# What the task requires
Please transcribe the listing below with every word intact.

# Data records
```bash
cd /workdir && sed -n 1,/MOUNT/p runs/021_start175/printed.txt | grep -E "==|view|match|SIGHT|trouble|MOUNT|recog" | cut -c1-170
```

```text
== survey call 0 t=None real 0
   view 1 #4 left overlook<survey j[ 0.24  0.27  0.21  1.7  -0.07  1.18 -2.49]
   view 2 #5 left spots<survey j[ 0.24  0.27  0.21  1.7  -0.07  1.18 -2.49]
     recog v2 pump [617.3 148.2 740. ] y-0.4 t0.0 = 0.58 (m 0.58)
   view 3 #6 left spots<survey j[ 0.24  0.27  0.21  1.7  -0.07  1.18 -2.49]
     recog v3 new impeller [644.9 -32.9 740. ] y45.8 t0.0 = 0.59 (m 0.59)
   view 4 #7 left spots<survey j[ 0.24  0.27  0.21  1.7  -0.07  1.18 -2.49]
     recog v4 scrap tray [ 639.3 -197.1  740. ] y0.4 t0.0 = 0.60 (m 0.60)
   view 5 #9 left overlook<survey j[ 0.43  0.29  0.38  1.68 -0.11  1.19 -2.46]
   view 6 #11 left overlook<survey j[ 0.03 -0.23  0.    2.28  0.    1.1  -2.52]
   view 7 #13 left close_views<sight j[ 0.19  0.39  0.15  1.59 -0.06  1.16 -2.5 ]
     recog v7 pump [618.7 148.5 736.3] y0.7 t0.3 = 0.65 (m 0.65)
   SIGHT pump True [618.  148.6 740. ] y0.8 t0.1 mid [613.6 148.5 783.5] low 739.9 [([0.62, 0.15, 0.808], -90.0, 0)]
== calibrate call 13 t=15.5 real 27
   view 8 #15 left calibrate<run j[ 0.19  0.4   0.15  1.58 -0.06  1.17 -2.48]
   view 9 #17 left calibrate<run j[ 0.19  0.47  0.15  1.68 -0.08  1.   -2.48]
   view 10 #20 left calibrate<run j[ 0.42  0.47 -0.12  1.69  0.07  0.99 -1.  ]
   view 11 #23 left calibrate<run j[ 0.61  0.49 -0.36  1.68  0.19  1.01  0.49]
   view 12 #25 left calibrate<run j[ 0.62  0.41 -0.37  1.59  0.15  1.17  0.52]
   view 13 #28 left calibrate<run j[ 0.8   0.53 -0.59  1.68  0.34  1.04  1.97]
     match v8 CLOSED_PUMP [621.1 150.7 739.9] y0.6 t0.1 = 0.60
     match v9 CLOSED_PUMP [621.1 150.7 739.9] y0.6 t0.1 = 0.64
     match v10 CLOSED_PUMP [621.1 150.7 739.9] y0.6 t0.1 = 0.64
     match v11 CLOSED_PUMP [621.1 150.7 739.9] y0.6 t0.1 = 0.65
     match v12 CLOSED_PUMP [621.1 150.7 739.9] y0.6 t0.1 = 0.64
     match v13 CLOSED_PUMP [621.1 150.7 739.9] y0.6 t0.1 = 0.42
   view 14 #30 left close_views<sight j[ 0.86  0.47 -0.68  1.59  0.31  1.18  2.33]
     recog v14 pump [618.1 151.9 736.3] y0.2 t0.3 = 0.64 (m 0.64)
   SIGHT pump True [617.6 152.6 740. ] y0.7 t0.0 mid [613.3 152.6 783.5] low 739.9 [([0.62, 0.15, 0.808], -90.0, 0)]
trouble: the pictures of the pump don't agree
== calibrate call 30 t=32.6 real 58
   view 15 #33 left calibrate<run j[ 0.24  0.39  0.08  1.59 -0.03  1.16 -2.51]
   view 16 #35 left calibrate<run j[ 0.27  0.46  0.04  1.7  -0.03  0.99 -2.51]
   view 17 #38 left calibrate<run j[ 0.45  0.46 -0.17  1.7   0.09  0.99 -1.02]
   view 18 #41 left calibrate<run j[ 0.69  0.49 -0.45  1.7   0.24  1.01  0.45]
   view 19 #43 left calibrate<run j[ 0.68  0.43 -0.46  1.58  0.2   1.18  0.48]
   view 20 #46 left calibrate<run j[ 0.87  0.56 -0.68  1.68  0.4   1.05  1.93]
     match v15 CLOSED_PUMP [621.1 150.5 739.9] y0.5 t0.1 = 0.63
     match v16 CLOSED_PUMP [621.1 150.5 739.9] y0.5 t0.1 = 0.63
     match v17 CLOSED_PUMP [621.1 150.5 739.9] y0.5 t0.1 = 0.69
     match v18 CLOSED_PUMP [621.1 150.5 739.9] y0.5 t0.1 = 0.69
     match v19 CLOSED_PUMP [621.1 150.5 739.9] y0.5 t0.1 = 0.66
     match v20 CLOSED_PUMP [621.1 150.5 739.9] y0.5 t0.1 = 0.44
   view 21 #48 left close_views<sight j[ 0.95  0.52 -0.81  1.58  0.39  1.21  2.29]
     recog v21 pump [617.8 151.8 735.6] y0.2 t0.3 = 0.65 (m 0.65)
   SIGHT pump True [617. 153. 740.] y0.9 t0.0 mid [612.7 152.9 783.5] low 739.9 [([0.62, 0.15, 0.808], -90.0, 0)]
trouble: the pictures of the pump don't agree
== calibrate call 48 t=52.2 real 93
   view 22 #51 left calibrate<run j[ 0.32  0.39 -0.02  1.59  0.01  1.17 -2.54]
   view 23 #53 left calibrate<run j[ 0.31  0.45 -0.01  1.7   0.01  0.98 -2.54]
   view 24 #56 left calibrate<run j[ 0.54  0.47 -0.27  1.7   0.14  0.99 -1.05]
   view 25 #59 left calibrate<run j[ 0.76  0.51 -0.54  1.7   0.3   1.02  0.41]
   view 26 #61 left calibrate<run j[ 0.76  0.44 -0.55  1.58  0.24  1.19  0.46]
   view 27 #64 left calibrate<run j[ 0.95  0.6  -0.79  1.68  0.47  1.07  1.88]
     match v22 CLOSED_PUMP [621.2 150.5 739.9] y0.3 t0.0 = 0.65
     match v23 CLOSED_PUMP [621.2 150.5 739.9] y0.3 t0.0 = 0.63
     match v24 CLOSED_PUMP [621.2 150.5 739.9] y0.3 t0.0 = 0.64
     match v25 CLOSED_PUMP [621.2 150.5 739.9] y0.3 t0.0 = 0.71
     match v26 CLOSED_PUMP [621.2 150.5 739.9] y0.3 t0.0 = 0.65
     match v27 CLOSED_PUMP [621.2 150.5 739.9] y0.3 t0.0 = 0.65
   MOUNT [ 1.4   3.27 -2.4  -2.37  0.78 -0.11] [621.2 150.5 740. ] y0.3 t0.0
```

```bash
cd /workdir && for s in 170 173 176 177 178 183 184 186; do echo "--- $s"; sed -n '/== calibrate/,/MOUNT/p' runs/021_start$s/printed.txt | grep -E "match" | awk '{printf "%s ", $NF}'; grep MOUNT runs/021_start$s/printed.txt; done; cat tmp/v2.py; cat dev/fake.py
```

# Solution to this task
```bash
cd /workdir && sed -n 1,/MOUNT/p runs/021_start175/printed.txt | grep -E "==|view|match|SIGHT|trouble|MOUNT|recog" | cut -c1-170
```

```text
== survey call 0 t=None real 0
   view 1 #4 left overlook<survey j[ 0.24  0.27  0.21  1.7  -0.07  1.18 -2.49]
   view 2 #5 left spots<survey j[ 0.24  0.27  0.21  1.7  -0.07  1.18 -2.49]
     recog v2 pump [617.3 148.2 740. ] y-0.4 t0.0 = 0.58 (m 0.58)
   view 3 #6 left spots<survey j[ 0.24  0.27  0.21  1.7  -0.07  1.18 -2.49]
     recog v3 new impeller [644.9 -32.9 740. ] y45.8 t0.0 = 0.59 (m 0.59)
   view 4 #7 left spots<survey j[ 0.24  0.27  0.21  1.7  -0.07  1.18 -2.49]
     recog v4 scrap tray [ 639.3 -197.1  740. ] y0.4 t0.0 = 0.60 (m 0.60)
   view 5 #9 left overlook<survey j[ 0.43  0.29  0.38  1.68 -0.11  1.19 -2.46]
   view 6 #11 left overlook<survey j[ 0.03 -0.23  0.    2.28  0.    1.1  -2.52]
   view 7 #13 left close_views<sight j[ 0.19  0.39  0.15  1.59 -0.06  1.16 -2.5 ]
     recog v7 pump [618.7 148.5 736.3] y0.7 t0.3 = 0.65 (m 0.65)
   SIGHT pump True [618.  148.6 740. ] y0.8 t0.1 mid [613.6 148.5 783.5] low 739.9 [([0.62, 0.15, 0.808], -90.0, 0)]
== calibrate call 13 t=15.5 real 27
   view 8 #15 left calibrate<run j[ 0.19  0.4   0.15  1.58 -0.06  1.17 -2.48]
   view 9 #17 left calibrate<run j[ 0.19  0.47  0.15  1.68 -0.08  1.   -2.48]
   view 10 #20 left calibrate<run j[ 0.42  0.47 -0.12  1.69  0.07  0.99 -1.  ]
   view 11 #23 left calibrate<run j[ 0.61  0.49 -0.36  1.68  0.19  1.01  0.49]
   view 12 #25 left calibrate<run j[ 0.62  0.41 -0.37  1.59  0.15  1.17  0.52]
   view 13 #28 left calibrate<run j[ 0.8   0.53 -0.59  1.68  0.34  1.04  1.97]
     match v8 CLOSED_PUMP [621.1 150.7 739.9] y0.6 t0.1 = 0.60
     match v9 CLOSED_PUMP [621.1 150.7 739.9] y0.6 t0.1 = 0.64
     match v10 CLOSED_PUMP [621.1 150.7 739.9] y0.6 t0.1 = 0.64
     match v11 CLOSED_PUMP [621.1 150.7 739.9] y0.6 t0.1 = 0.65
     match v12 CLOSED_PUMP [621.1 150.7 739.9] y0.6 t0.1 = 0.64
     match v13 CLOSED_PUMP [621.1 150.7 739.9] y0.6 t0.1 = 0.42
   view 14 #30 left close_views<sight j[ 0.86  0.47 -0.68  1.59  0.31  1.18  2.33]
     recog v14 pump [618.1 151.9 736.3] y0.2 t0.3 = 0.64 (m 0.64)
   SIGHT pump True [617.6 152.6 740. ] y0.7 t0.0 mid [613.3 152.6 783.5] low 739.9 [([0.62, 0.15, 0.808], -90.0, 0)]
trouble: the pictures of the pump don't agree
== calibrate call 30 t=32.6 real 58
   view 15 #33 left calibrate<run j[ 0.24  0.39  0.08  1.59 -0.03  1.16 -2.51]
   view 16 #35 left calibrate<run j[ 0.27  0.46  0.04  1.7  -0.03  0.99 -2.51]
   view 17 #38 left calibrate<run j[ 0.45  0.46 -0.17  1.7   0.09  0.99 -1.02]
   view 18 #41 left calibrate<run j[ 0.69  0.49 -0.45  1.7   0.24  1.01  0.45]
   view 19 #43 left calibrate<run j[ 0.68  0.43 -0.46  1.58  0.2   1.18  0.48]
   view 20 #46 left calibrate<run j[ 0.87  0.56 -0.68  1.68  0.4   1.05  1.93]
     match v15 CLOSED_PUMP [621.1 150.5 739.9] y0.5 t0.1 = 0.63
     match v16 CLOSED_PUMP [621.1 150.5 739.9] y0.5 t0.1 = 0.63
     match v17 CLOSED_PUMP [621.1 150.5 739.9] y0.5 t0.1 = 0.69
     match v18 CLOSED_PUMP [621.1 150.5 739.9] y0.5 t0.1 = 0.69
     match v19 CLOSED_PUMP [621.1 150.5 739.9] y0.5 t0.1 = 0.66
     match v20 CLOSED_PUMP [621.1 150.5 739.9] y0.5 t0.1 = 0.44
   view 21 #48 left close_views<sight j[ 0.95  0.52 -0.81  1.58  0.39  1.21  2.29]
     recog v21 pump [617.8 151.8 735.6] y0.2 t0.3 = 0.65 (m 0.65)
   SIGHT pump True [617. 153. 740.] y0.9 t0.0 mid [612.7 152.9 783.5] low 739.9 [([0.62, 0.15, 0.808], -90.0, 0)]
trouble: the pictures of the pump don't agree
== calibrate call 48 t=52.2 real 93
   view 22 #51 left calibrate<run j[ 0.32  0.39 -0.02  1.59  0.01  1.17 -2.54]
   view 23 #53 left calibrate<run j[ 0.31  0.45 -0.01  1.7   0.01  0.98 -2.54]
   view 24 #56 left calibrate<run j[ 0.54  0.47 -0.27  1.7   0.14  0.99 -1.05]
   view 25 #59 left calibrate<run j[ 0.76  0.51 -0.54  1.7   0.3   1.02  0.41]
   view 26 #61 left calibrate<run j[ 0.76  0.44 -0.55  1.58  0.24  1.19  0.46]
   view 27 #64 left calibrate<run j[ 0.95  0.6  -0.79  1.68  0.47  1.07  1.88]
     match v22 CLOSED_PUMP [621.2 150.5 739.9] y0.3 t0.0 = 0.65
     match v23 CLOSED_PUMP [621.2 150.5 739.9] y0.3 t0.0 = 0.63
     match v24 CLOSED_PUMP [621.2 150.5 739.9] y0.3 t0.0 = 0.64
     match v25 CLOSED_PUMP [621.2 150.5 739.9] y0.3 t0.0 = 0.71
     match v26 CLOSED_PUMP [621.2 150.5 739.9] y0.3 t0.0 = 0.65
     match v27 CLOSED_PUMP [621.2 150.5 739.9] y0.3 t0.0 = 0.65
   MOUNT [ 1.4   3.27 -2.4  -2.37  0.78 -0.11] [621.2 150.5 740. ] y0.3 t0.0
```

```bash
cd /workdir && for s in 170 173 176 177 178 183 184 186; do echo "--- $s"; sed -n '/== calibrate/,/MOUNT/p' runs/021_start$s/printed.txt | grep -E "match" | awk '{printf "%s ", $NF}'; grep MOUNT runs/021_start$s/printed.txt; done; cat tmp/v2.py; cat dev/fake.py
```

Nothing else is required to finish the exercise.